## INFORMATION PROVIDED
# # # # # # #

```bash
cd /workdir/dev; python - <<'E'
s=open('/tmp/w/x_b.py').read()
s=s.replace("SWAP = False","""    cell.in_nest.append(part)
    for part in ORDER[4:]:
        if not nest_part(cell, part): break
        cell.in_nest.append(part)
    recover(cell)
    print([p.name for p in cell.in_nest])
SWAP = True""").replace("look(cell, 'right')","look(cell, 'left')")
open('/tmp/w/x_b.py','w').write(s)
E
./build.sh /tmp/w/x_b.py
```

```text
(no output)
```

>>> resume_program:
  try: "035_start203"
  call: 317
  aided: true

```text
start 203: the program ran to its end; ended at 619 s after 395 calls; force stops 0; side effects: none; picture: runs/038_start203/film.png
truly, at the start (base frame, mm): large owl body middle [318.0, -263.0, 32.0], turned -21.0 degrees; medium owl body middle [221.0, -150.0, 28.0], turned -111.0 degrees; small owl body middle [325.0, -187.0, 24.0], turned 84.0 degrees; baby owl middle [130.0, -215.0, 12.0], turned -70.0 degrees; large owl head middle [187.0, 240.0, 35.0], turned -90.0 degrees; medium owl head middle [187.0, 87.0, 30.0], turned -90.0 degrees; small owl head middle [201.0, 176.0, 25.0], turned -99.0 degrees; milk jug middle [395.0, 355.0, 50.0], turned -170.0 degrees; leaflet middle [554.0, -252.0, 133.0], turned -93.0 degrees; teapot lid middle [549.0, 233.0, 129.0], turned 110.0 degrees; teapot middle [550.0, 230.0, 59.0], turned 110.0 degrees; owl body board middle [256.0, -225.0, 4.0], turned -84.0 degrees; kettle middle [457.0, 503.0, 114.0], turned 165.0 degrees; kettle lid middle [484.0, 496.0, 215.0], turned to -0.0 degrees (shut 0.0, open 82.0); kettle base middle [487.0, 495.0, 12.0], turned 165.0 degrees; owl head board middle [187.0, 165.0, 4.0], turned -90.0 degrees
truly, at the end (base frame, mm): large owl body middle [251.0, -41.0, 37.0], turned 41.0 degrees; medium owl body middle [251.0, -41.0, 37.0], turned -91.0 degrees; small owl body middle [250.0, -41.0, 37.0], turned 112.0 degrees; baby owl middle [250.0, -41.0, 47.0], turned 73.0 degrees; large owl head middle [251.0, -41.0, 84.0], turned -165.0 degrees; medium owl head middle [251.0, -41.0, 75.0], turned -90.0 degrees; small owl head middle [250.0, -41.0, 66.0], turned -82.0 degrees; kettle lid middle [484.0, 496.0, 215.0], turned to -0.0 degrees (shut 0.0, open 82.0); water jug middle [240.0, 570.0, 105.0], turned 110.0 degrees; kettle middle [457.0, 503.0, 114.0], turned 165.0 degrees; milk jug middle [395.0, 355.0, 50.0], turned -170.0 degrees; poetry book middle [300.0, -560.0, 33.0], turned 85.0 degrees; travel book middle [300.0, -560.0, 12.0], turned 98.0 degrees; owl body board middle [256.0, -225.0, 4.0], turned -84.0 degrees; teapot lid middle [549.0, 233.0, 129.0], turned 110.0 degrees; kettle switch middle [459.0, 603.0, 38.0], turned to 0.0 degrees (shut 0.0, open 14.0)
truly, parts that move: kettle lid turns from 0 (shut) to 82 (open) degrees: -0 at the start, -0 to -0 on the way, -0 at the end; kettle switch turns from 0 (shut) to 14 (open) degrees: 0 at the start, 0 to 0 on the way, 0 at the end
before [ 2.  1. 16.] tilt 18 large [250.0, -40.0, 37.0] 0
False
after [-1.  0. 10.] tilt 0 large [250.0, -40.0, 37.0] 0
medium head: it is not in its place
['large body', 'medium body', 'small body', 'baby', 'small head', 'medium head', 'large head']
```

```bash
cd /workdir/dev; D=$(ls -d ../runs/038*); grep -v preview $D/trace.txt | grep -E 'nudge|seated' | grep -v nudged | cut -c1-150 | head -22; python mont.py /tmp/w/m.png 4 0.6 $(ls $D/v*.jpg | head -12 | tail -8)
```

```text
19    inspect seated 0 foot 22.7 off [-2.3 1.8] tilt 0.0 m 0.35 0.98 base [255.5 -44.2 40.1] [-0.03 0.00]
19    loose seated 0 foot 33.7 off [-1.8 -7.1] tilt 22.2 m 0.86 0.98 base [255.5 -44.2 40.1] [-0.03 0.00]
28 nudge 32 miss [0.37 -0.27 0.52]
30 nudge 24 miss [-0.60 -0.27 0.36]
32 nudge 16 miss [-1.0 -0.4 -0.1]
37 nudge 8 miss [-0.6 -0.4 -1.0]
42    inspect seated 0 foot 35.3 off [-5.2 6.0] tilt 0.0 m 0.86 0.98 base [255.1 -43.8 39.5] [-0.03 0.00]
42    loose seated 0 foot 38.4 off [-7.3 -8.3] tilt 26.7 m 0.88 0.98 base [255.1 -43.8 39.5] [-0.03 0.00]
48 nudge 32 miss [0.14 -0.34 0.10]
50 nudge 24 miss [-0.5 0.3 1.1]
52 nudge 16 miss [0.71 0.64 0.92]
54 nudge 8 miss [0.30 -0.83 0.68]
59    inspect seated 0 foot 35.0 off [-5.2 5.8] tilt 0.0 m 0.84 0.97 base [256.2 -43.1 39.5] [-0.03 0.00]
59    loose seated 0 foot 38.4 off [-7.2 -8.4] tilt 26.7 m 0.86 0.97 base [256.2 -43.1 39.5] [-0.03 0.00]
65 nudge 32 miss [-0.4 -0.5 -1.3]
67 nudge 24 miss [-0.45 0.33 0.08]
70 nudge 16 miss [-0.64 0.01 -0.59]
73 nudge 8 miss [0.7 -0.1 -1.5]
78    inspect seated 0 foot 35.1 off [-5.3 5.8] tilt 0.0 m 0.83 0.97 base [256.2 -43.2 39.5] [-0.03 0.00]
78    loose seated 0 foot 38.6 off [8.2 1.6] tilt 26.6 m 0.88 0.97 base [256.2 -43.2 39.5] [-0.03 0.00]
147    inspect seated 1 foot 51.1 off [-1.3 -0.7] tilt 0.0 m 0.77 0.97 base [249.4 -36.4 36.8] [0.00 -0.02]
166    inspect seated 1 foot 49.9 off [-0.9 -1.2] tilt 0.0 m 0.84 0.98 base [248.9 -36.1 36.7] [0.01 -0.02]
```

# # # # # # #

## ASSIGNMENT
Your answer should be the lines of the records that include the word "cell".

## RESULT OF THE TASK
s=s.replace("SWAP = False","""    cell.in_nest.append(part)
        if not nest_part(cell, part): break
        cell.in_nest.append(part)
    recover(cell)
    print([p.name for p in cell.in_nest])
SWAP = True""").replace("look(cell, 'right')","look(cell, 'left')")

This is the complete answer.